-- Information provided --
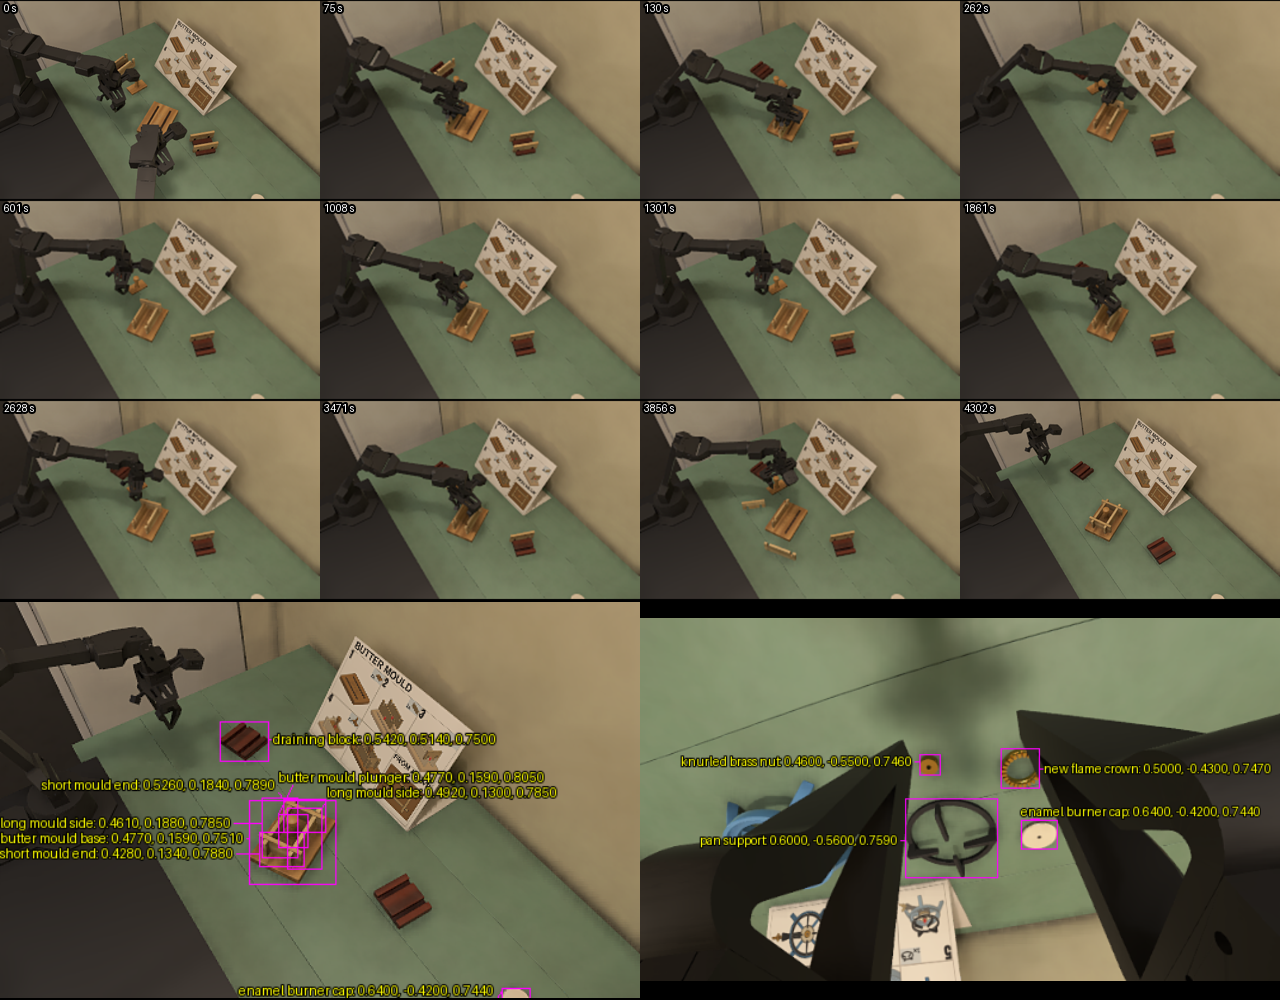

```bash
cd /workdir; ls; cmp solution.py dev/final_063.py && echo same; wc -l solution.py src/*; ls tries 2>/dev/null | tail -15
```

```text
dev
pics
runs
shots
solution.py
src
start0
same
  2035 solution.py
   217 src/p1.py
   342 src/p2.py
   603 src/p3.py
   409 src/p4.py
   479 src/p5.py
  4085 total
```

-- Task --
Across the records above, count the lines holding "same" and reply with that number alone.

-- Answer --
2